Pinpoint your biases.

Clinical psychologists will sometimes talk about “cognitive errors” or “cognitive distortions,” a jargony term that really just means problematic thought patterns. One of those patterns, Covin explains, is called “mind reading” — when you falsely assume that whoever you’re with is thinking negative thoughts about you. Other examples: “personalizing,” or making something about you when it isn’t, and “catastrophizing,” or assuming that the worst-case scenario is the one that’s going to play out. Most of the time, people committing these cognitive errors “aren’t even aware of it,” he says. “It just sort of happens automatically, and then a lot of anxiety gets generated.”

The key to overcoming them, then, is figuring out which ones apply to you. Working through your own cognitive errors is a process of introspection more than anything else: What assumptions do you make about yourself, about other people, about your circumstances? What do you take for a given that you shouldn’t? How fair are your judgments? Pay attention to where your mind goes before, during, and after conversations, and then be honest with yourself about anything that may have skewed your perception of what took place.
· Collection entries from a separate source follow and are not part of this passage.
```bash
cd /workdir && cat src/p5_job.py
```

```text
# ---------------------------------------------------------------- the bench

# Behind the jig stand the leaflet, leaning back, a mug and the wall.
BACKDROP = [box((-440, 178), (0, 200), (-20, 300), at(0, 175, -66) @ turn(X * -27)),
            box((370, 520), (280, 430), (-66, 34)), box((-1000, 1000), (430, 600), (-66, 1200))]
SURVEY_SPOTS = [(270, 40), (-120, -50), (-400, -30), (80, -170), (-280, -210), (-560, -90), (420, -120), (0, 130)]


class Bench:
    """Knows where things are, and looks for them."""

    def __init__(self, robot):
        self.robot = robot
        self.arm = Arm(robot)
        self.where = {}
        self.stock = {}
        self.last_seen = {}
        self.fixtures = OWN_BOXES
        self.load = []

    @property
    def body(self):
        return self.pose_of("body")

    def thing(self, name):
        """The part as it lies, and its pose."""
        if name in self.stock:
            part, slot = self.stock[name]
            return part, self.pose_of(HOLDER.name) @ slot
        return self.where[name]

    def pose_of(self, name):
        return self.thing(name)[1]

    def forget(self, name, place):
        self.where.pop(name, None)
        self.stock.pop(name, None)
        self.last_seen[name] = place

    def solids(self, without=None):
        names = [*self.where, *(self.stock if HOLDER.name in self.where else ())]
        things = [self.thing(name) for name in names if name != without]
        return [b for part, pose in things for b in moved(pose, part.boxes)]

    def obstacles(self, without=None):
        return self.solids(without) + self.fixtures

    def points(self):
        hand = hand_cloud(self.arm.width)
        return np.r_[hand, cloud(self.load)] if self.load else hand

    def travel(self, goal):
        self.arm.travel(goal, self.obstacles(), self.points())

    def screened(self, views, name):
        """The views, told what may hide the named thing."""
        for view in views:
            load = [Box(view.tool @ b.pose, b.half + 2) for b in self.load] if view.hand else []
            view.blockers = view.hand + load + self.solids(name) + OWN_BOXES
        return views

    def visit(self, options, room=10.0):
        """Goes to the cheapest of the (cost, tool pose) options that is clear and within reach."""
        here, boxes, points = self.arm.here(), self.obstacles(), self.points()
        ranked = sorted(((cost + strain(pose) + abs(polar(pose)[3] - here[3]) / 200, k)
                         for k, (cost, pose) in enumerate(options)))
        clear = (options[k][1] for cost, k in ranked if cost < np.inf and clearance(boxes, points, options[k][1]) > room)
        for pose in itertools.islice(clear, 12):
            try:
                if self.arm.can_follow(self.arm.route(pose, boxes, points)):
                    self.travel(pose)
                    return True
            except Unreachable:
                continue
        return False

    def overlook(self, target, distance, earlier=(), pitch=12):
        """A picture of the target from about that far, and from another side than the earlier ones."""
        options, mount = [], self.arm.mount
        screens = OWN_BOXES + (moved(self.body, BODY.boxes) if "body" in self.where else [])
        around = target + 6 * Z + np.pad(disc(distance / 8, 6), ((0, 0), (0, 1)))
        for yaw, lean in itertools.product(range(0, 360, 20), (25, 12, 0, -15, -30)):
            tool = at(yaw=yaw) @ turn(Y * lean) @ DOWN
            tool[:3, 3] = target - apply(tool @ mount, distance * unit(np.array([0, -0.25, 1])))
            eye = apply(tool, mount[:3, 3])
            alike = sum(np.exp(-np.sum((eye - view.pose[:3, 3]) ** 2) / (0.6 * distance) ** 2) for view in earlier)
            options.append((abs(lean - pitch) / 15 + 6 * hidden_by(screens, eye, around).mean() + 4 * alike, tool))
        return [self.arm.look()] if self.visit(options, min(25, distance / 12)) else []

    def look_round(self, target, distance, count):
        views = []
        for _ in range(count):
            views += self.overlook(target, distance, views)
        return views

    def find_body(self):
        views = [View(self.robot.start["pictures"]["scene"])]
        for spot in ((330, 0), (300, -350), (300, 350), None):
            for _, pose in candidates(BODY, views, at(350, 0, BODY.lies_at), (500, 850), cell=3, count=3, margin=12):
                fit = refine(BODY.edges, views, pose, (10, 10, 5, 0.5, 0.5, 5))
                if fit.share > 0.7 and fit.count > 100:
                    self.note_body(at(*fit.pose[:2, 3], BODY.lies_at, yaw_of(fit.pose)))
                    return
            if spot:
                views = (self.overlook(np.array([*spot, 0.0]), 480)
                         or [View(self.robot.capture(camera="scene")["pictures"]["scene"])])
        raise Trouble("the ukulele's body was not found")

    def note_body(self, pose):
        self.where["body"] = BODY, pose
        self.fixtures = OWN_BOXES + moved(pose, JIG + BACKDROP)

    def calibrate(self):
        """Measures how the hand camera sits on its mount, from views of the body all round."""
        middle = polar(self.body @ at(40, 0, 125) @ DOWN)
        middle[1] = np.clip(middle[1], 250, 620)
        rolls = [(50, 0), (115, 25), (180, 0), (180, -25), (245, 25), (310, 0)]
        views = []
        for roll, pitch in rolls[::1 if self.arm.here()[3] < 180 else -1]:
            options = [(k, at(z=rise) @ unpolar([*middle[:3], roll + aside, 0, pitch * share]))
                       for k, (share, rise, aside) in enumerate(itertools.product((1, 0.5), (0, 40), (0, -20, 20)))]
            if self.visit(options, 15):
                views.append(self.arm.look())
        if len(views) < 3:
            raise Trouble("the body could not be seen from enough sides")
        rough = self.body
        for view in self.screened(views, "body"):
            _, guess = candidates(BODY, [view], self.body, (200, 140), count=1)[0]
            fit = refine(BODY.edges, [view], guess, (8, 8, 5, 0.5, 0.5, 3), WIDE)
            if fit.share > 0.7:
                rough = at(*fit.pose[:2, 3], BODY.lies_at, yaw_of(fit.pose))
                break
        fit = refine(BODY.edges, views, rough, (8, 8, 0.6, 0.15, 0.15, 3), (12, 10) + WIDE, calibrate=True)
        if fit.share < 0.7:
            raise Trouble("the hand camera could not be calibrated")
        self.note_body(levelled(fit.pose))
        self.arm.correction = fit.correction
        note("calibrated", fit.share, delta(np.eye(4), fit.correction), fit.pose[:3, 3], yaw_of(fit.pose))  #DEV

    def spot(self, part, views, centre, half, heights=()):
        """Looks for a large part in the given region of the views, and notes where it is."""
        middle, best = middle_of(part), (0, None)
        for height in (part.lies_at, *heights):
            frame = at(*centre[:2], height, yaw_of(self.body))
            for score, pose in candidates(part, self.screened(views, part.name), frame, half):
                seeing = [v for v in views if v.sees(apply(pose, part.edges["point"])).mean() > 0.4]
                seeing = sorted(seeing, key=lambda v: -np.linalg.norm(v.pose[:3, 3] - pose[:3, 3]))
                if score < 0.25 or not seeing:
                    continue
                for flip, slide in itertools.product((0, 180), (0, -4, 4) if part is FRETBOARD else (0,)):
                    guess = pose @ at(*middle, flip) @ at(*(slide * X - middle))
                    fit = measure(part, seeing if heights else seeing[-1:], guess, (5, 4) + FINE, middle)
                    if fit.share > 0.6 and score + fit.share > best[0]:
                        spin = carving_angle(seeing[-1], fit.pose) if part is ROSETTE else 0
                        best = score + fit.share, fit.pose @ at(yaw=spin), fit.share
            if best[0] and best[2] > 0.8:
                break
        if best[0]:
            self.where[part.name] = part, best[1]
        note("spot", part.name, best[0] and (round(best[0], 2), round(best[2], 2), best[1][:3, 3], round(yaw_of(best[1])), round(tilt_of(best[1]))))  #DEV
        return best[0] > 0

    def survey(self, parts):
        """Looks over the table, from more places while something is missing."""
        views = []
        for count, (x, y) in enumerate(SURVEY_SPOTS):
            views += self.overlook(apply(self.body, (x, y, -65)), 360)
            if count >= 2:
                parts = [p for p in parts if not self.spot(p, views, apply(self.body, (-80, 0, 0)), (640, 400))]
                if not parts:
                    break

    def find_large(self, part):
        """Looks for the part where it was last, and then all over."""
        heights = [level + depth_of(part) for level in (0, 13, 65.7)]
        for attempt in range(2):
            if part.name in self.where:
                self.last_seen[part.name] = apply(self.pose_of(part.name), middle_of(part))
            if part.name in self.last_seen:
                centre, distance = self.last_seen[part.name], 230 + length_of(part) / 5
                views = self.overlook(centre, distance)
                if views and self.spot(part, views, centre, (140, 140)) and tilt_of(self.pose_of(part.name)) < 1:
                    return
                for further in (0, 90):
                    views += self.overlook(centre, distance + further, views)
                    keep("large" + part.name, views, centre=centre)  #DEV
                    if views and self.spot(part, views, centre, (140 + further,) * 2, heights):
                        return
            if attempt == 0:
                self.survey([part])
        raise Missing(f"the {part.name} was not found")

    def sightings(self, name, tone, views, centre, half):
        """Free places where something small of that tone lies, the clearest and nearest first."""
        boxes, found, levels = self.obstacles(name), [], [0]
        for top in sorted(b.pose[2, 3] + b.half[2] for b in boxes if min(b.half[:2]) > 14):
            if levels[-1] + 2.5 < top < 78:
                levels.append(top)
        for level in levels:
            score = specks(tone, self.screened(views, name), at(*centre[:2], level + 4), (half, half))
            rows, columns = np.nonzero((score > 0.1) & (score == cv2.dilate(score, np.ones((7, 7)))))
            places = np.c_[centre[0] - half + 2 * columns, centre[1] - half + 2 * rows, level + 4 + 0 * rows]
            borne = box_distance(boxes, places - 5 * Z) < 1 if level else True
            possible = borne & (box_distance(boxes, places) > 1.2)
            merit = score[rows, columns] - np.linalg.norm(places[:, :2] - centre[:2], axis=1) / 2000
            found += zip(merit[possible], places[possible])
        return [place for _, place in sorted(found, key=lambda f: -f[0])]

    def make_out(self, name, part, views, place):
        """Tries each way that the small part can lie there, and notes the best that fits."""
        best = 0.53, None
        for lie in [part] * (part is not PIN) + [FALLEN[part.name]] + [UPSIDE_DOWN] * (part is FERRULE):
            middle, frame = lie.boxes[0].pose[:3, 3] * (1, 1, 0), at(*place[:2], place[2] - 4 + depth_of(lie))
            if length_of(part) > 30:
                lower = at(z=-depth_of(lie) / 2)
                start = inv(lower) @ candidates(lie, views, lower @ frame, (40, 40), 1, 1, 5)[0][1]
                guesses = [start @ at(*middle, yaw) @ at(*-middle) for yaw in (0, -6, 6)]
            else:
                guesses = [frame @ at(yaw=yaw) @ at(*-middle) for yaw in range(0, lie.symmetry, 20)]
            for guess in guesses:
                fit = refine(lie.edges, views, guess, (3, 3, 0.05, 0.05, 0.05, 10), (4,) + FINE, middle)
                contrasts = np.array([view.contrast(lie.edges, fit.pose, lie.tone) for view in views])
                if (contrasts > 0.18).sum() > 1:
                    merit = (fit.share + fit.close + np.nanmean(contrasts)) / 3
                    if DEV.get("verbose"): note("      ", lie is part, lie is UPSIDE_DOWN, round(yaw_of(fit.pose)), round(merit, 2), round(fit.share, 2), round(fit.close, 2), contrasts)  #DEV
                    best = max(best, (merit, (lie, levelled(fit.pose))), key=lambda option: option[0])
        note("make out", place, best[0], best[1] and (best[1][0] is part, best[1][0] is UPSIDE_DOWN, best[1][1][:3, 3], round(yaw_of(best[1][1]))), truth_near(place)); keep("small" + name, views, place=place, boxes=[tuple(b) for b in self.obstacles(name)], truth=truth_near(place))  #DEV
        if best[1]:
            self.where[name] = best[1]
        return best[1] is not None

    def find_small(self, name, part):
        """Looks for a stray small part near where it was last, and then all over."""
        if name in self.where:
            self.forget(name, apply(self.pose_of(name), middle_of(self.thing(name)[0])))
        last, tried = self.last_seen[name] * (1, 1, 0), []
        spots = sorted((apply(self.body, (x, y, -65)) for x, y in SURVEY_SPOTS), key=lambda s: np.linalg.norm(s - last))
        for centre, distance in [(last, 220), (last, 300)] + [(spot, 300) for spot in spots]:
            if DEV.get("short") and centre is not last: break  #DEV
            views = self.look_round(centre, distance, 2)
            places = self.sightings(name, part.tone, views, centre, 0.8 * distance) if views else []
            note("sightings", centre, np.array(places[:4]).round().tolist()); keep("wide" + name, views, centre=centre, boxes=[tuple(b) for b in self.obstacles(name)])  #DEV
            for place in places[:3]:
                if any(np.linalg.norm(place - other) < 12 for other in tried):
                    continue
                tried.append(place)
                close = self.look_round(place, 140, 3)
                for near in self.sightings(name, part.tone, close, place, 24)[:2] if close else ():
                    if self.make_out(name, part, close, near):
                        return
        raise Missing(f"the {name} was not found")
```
Remember the difference between negative and neutral.

In general, humans are pretty lousy at dealing with ambiguity — which means that if someone is giving off vibes that are neither obviously friendly nor overtly hostile, most of us are going to have a hard time getting an accurate read.

“I don’t know if there’s ever really a neutral point on the liking scale in everyday experience,” says Ozlem Ayduk, a psychology professor at the University of California, Berkeley, who studies interpersonal relationships. And that, in turn, means that plenty of totally neutral encounters end up being interpreted as negative ones. That’s especially true for people high in “rejection sensitivity,” the tendency to assume that other people are going to shut you out, and to be anxious about the possibility.

“If there’s no clear-cut cues, then what you rely on is your theory about the world,” Ayduk explains. “And if my theory of the world is that people are likely to reject me, I may see someone minding their own business, but I interpret that as, they occupy themselves with texting because they don’t want to make eye contact.”

Rejection sensitivity isn’t quite the same as the need to be liked — it typically applies to people you already have relationships with, or see yourself building relationships with, as opposed to strangers — but the two are closely linked. And as with cognitive errors, this is another case where self-knowledge is power: Recognizing your own skewed perception of the world is the first step toward correcting it. From there, Ayduk says, “classic cognitive behavioral therapy techniques” can help ease the anxiety around potential rejection: “You can learn to reinterpret other people’s behavior, and you can challenge your assumptions and expectations.”

Tell yourself the odds are crushingly against you.

Another trick Covin likes to use with his clients: Put yourself in the context of the whole entire Earth. “Imagine you could spend a week interacting with all 7 billion people on the planet. What percentage of those people would say that you’re generally, for the most part, a likable person?” If someone names a percentage that’s outrageously high or outrageously low, he works with them on developing more realistic expectations; for people whose figures are already in the more normal range, though, the exercise can be a handy reminder that running into people who dislike you is an inevitable fact of life.

For example, Covin puts his own number at around 70 percent. “The implications of that are that 30 percent of people wouldn’t like me, and 30 percent of 7 billion is 2.1 billion. That’s a lot of people,” he says. “If I go through a drive-thru, or to a restaurant, I interact with people who, if they got to know me, probably wouldn’t like me. They’re everywhere. You have to find a place of acceptance for that.” Just tell yourself it doesn’t matter may be useless, but Just tell yourself the odds are crushingly against you might work: You’re going to be disliked by people. A lot of people. And that means there’s nothing left to do but suck it up and move on to the next phone call.